Um dos episódios mais conhecidos envolveu o empresário Thor Batista, filho de Eike Batista, que atropelou Wanderson Pereira dos Santos na Rio-Petrópolis, em 2012. O atropelamento causou a morte do ajudante de caminhão que passava de bicicleta pela pista sentido Rio, na descida da serra, e foi atingido pela Mercedes-Benz do empresário. Thor chegou a ser condenado pela 2ª Vara Criminal de Duque de Caxias, mas os advogados recorreram e reverteram a situação.
Em dezembro de 2020, o jogador de futebol Márcio Almeida de Oliveira, conhecido como Marcinho, que jogou no Botafogo, atropelou o casal de professores Alexandre Silva de Lima e Maria Cristina José Soares. O acidente que causou a morte do casal aconteceu no Recreio, Zona Oeste do Rio de Janeiro. O jogador fugiu do local. Segundo a defesa de Marcinho, o casal teria atravessado fora da faixa de pedestres de forma repentina, provocando o acidente. No início de maio deste ano, a Justiça do Rio de Janeiro aceitou a denúncia de homicídio culposo do Ministério Público Estadual contra o jogador de futebol. Marcinho firmou em junho um acordo de R$ 200 mil aos quatro netos das vítimas, mas segue respondendo criminalmente pelo homicídio.

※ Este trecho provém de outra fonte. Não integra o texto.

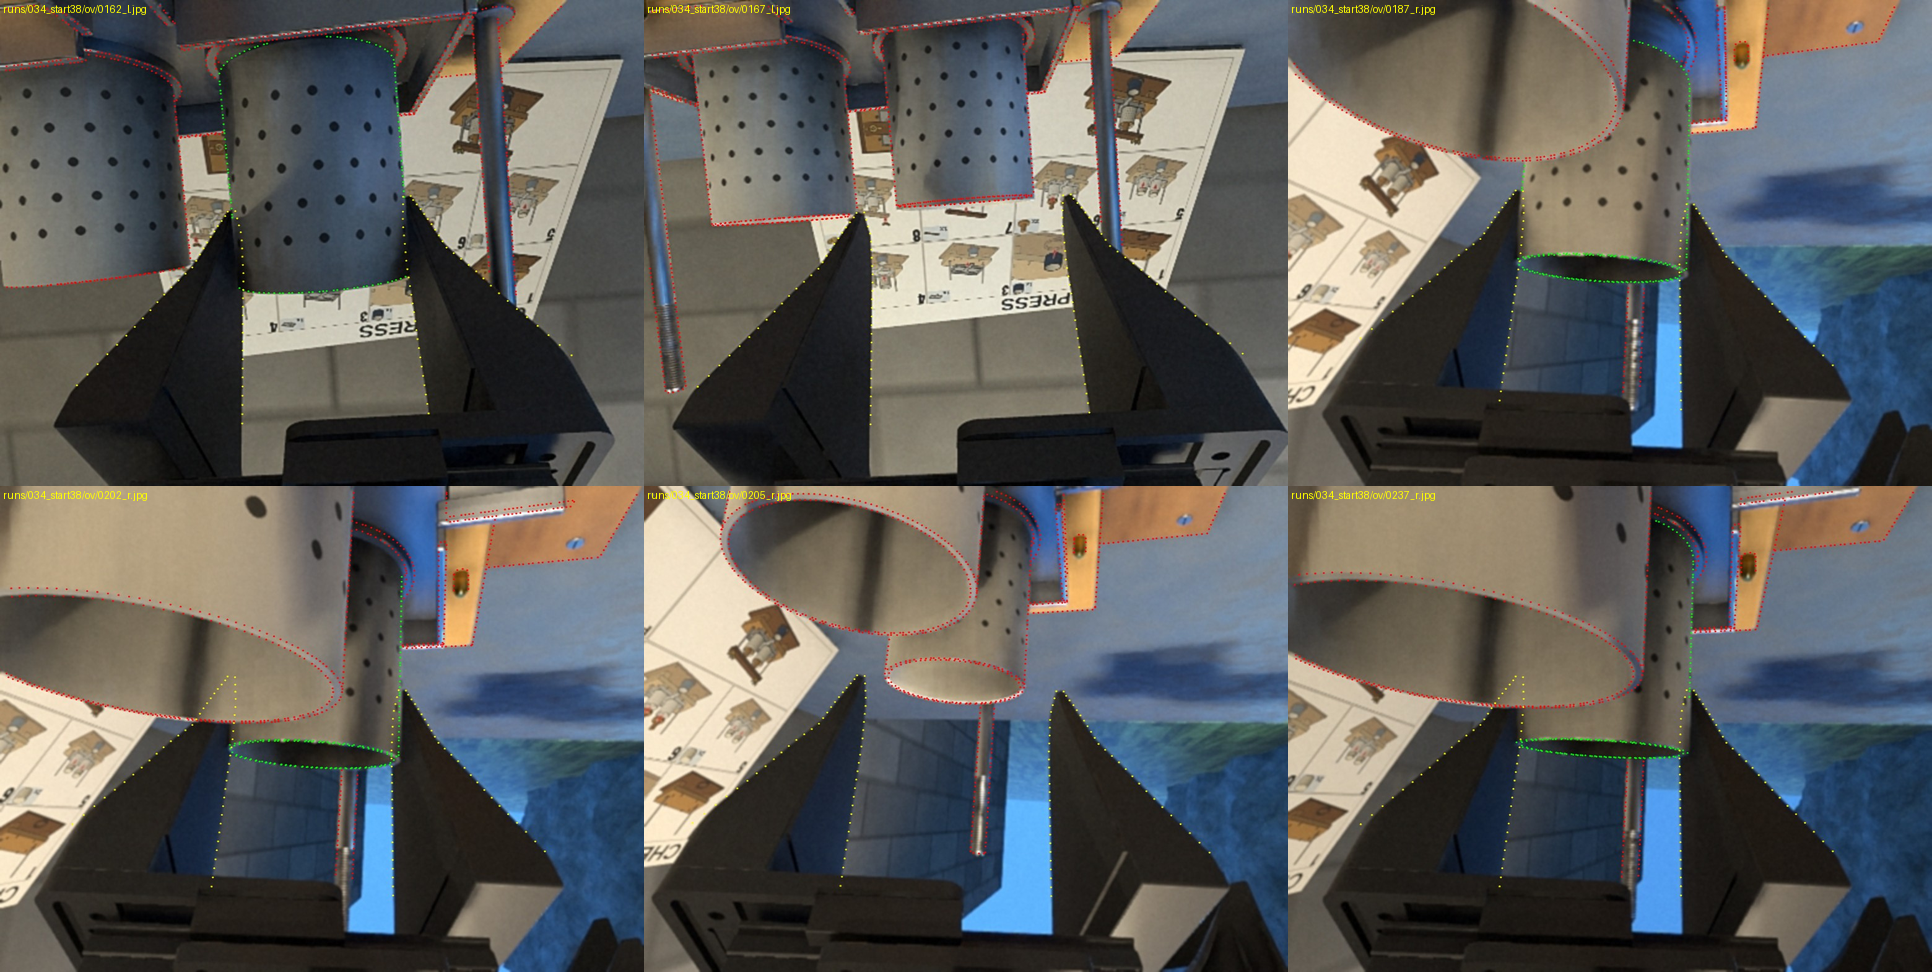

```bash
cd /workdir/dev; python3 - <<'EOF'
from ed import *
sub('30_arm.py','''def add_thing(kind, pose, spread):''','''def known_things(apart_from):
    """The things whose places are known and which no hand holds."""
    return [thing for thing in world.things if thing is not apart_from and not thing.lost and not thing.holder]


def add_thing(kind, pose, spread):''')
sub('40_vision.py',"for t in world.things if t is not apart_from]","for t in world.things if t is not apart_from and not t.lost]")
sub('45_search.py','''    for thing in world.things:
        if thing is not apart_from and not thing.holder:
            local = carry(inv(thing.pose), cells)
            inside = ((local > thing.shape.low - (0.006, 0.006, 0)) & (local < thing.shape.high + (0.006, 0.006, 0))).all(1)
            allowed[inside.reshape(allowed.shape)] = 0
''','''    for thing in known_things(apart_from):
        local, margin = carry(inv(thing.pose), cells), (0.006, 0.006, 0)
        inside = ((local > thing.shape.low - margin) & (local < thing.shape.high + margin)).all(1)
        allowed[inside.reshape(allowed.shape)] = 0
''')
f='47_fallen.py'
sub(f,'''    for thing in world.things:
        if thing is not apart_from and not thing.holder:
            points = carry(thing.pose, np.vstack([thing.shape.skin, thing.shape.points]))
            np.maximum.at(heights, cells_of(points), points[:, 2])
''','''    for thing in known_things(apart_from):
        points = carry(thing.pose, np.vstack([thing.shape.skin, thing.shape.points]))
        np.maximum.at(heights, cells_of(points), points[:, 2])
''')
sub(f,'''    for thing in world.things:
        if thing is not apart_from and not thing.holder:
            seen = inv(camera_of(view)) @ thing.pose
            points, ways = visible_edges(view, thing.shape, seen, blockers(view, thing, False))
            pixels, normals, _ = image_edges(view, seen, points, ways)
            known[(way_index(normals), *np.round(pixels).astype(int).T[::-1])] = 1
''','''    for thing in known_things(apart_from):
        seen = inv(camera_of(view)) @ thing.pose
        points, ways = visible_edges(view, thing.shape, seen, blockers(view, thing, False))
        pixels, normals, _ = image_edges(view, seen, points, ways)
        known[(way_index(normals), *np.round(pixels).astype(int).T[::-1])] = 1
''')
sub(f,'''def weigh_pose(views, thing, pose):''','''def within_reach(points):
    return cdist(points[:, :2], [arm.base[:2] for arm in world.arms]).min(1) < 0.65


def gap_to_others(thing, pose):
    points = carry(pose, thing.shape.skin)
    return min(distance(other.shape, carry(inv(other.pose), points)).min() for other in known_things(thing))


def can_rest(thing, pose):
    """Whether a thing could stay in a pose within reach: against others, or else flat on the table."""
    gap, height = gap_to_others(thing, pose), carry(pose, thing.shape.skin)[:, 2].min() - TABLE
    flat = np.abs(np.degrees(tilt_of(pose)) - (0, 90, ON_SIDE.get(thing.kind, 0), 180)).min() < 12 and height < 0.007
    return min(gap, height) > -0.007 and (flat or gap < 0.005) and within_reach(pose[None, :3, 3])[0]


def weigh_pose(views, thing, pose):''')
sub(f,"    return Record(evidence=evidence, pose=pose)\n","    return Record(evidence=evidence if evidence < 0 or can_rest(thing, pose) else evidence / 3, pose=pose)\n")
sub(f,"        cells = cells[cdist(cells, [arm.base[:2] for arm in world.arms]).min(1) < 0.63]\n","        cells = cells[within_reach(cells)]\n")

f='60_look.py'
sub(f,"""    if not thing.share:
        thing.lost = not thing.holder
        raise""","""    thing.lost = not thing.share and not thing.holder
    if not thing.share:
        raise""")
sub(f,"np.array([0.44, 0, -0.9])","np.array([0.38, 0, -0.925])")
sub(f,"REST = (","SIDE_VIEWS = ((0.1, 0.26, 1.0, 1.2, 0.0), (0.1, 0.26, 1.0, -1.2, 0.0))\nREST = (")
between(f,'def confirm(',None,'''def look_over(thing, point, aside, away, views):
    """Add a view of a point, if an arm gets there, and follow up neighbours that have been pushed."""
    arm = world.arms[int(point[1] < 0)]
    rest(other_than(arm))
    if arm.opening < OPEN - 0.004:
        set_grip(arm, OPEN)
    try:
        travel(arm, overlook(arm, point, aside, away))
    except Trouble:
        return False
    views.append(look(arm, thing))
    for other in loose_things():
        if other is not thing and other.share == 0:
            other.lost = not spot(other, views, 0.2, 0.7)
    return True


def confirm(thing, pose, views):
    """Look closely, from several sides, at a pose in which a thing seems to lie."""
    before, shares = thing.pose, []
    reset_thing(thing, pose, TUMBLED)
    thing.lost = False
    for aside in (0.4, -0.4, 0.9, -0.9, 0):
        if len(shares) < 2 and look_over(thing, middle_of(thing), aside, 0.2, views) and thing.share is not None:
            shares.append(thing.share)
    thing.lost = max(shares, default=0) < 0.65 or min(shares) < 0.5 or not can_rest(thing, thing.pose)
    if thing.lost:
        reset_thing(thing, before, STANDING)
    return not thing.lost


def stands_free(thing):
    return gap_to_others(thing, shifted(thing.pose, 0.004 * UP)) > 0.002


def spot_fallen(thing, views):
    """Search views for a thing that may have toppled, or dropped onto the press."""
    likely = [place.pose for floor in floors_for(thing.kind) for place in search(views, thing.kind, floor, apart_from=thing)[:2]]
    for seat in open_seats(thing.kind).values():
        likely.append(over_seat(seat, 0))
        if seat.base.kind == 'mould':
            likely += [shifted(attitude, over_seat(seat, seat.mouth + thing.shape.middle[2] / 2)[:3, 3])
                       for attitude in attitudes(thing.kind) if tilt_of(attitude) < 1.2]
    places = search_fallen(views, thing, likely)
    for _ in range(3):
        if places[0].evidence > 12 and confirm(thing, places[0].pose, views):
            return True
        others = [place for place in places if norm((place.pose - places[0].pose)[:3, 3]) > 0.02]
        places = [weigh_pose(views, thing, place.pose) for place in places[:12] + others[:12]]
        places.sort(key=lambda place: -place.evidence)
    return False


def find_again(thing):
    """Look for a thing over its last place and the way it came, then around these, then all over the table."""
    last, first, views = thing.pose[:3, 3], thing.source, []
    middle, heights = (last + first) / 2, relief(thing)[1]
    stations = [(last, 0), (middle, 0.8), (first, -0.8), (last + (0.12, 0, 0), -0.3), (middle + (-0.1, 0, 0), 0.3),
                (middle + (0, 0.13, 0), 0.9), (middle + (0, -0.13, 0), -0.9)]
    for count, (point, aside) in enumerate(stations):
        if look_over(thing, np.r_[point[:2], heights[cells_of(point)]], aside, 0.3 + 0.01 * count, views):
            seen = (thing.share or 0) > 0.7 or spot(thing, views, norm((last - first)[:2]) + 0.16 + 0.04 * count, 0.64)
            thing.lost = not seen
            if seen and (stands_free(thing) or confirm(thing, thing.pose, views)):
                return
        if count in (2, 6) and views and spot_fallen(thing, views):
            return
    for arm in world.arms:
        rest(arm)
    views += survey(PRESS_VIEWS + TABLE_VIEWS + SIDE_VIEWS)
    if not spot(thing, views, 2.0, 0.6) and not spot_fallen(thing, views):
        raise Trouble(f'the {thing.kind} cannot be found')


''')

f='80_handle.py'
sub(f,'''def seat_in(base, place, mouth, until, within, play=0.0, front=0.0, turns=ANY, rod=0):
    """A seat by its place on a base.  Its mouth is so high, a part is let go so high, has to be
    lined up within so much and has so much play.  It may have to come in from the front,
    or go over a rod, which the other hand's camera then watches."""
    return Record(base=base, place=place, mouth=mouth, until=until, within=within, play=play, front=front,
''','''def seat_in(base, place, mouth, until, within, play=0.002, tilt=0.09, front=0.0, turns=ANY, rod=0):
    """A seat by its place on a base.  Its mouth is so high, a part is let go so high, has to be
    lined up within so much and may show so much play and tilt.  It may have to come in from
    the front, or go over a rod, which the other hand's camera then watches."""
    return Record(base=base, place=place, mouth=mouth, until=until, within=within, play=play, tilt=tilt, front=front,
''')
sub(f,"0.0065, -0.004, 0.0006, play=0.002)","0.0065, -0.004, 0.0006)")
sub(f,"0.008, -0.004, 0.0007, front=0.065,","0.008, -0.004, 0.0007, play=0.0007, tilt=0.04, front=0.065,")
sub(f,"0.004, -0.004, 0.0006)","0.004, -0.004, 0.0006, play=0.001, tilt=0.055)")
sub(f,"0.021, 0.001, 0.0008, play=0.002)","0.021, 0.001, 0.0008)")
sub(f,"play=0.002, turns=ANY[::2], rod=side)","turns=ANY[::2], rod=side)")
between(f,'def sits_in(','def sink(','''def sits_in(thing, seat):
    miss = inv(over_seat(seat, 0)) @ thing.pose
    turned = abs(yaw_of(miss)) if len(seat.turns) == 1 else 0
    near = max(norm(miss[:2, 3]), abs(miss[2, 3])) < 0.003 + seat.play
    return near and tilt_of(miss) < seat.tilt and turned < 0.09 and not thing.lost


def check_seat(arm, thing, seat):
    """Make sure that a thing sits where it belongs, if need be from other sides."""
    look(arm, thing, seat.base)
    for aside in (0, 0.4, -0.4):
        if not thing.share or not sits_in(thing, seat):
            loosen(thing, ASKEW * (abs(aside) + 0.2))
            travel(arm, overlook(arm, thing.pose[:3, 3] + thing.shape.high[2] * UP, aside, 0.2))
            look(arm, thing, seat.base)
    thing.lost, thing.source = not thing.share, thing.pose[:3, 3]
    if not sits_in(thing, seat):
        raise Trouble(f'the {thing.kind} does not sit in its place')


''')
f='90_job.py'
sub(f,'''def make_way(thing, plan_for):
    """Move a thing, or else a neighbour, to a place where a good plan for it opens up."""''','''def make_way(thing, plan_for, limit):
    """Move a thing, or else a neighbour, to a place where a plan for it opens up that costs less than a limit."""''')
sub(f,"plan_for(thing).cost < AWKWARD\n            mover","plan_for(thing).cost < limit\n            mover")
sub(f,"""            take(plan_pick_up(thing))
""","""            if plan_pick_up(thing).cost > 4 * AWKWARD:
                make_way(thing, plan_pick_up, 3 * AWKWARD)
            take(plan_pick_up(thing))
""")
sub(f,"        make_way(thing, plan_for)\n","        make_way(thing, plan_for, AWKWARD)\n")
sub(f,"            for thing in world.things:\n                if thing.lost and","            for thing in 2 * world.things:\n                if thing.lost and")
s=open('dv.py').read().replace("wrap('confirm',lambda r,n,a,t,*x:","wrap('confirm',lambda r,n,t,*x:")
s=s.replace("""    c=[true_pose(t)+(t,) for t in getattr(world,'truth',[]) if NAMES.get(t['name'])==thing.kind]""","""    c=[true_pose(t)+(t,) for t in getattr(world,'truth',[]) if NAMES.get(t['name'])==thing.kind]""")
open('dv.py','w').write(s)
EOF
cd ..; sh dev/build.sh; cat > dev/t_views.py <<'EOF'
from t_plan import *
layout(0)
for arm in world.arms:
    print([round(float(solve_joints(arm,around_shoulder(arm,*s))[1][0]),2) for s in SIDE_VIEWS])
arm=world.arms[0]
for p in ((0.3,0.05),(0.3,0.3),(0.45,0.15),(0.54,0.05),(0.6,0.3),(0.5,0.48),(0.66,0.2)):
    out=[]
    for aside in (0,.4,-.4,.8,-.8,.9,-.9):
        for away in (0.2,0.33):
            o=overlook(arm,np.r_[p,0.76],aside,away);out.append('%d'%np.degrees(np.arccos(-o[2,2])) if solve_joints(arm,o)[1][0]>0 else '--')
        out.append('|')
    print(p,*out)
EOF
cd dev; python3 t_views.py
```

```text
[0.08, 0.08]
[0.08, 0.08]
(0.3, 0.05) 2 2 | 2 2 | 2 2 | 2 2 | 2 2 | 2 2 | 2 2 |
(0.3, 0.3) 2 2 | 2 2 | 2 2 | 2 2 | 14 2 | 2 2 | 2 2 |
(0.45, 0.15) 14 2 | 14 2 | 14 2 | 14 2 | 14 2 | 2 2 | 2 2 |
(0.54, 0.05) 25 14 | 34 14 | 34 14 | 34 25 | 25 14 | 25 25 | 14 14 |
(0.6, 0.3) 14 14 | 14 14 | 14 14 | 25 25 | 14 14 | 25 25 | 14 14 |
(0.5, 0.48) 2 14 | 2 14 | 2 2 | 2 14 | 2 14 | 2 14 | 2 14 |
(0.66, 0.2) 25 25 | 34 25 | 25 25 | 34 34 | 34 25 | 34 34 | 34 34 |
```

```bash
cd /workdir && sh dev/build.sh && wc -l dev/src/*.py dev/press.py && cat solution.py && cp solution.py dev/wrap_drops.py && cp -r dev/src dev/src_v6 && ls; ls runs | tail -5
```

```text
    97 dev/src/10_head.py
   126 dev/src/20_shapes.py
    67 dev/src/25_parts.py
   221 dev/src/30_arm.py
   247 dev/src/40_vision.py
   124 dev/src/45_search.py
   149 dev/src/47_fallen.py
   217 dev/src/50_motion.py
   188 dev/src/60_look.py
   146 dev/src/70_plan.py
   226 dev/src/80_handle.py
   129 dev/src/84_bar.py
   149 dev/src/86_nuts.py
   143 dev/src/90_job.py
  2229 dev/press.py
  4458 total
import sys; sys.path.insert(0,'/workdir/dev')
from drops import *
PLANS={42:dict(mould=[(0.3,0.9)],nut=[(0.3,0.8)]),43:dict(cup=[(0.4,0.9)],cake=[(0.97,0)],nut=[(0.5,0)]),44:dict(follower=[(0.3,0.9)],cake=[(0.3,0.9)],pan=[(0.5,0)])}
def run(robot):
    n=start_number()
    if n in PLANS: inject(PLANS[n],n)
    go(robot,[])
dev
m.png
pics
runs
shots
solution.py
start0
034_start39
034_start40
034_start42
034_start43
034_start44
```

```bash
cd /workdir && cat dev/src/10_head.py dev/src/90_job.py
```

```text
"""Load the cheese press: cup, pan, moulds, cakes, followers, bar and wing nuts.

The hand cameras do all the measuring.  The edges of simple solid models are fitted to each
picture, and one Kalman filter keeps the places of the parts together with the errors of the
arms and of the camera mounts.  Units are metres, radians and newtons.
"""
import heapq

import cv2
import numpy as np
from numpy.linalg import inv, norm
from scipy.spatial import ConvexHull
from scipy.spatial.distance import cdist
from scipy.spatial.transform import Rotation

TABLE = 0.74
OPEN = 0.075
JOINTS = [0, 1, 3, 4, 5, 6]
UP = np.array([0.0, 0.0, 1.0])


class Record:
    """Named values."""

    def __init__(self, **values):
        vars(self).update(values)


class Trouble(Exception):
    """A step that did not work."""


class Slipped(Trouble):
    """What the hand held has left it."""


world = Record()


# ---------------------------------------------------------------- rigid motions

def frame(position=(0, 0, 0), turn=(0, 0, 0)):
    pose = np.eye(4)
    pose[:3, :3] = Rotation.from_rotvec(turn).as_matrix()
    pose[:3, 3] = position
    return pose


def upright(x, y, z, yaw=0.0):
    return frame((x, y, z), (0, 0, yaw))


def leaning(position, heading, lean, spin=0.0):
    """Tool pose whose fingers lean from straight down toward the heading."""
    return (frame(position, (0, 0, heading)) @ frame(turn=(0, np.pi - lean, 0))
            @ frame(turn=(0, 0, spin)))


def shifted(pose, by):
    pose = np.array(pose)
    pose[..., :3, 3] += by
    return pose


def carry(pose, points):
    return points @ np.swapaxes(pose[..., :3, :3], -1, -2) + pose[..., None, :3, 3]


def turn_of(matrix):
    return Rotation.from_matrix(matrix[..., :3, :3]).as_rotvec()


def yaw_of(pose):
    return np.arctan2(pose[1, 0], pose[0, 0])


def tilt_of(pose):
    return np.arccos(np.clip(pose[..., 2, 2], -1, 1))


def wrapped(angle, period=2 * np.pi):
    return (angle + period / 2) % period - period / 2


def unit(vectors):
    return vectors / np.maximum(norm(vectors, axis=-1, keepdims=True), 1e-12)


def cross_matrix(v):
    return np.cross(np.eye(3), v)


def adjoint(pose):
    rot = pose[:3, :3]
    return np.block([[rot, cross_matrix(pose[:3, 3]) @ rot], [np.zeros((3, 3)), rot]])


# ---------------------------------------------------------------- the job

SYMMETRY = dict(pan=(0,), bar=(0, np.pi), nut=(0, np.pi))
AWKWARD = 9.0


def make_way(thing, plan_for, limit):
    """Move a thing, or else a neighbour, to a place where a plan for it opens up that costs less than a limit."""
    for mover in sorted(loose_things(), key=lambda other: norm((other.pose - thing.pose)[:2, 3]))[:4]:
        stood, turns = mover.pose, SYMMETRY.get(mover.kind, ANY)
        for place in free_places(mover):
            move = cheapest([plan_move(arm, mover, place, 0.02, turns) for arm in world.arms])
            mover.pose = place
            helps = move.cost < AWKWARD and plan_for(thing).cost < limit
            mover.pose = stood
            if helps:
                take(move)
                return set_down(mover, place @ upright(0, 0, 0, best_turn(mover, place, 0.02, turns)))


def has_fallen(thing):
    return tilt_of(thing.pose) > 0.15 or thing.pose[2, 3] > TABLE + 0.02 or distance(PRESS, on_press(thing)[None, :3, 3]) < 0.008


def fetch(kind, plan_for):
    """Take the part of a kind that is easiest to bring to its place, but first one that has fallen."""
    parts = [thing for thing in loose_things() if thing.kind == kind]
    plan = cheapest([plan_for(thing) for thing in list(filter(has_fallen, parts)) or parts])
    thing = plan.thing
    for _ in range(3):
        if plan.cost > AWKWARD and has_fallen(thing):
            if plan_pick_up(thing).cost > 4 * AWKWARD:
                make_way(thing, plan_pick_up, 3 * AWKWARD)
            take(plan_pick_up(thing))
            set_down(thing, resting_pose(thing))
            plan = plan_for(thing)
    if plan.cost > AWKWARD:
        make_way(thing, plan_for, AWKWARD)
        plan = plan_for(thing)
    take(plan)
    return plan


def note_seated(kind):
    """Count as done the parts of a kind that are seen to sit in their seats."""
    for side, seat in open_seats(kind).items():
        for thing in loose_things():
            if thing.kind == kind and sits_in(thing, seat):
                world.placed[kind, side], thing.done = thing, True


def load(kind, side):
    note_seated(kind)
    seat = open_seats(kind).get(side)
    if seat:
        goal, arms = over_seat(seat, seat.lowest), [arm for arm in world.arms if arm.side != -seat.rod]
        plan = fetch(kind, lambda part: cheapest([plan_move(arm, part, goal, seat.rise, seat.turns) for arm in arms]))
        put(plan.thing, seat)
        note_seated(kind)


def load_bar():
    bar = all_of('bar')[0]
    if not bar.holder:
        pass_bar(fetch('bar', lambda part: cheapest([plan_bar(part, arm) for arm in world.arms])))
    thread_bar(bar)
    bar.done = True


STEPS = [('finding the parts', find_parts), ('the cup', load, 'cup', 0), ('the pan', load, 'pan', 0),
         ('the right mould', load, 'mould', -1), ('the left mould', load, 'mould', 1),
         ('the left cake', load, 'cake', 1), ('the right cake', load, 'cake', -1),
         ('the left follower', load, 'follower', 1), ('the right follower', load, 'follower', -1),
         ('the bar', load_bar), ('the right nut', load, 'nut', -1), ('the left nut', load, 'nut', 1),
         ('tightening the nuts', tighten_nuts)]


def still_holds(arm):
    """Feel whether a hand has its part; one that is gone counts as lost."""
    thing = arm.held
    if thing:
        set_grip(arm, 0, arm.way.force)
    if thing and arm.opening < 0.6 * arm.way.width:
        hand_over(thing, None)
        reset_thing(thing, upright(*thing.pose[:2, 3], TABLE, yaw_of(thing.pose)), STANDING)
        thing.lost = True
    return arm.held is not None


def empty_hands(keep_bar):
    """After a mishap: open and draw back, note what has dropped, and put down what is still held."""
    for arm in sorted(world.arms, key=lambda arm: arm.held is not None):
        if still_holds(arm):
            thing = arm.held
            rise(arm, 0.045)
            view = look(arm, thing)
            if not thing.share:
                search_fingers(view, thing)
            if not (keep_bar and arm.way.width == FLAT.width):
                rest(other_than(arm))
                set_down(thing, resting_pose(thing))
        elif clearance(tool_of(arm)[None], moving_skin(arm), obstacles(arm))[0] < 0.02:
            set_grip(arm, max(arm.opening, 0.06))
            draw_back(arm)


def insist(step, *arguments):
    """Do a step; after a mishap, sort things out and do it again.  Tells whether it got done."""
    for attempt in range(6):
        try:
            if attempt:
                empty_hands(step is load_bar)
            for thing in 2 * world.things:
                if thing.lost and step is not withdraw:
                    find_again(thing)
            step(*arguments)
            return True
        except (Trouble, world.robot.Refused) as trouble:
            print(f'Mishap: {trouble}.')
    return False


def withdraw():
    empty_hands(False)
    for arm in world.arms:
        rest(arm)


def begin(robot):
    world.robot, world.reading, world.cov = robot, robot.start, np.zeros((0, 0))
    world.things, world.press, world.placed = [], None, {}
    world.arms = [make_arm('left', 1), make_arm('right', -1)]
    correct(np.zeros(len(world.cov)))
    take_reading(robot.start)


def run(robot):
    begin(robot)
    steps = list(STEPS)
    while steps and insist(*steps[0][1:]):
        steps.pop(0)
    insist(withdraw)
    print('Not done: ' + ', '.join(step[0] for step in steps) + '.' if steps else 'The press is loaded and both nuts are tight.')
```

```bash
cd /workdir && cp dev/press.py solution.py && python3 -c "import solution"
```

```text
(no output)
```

Também no Recreio, um ciclista foi atropelado e morto em janeiro deste ano. A vítima, Cláudio Leite da Silva, de 57 anos, era taxista aposentado e costumava pedalar diariamente pela via. O motorista João Maurício Correia Passos, capitão do Corpo de Bombeiros, fugiu do local. Segundo testemunhas, o motorista tinha bebido em um bar momentos antes do acidente, e antes do acidente chegou a bater em uma kombi, demonstrando sinais de consumo de álcool.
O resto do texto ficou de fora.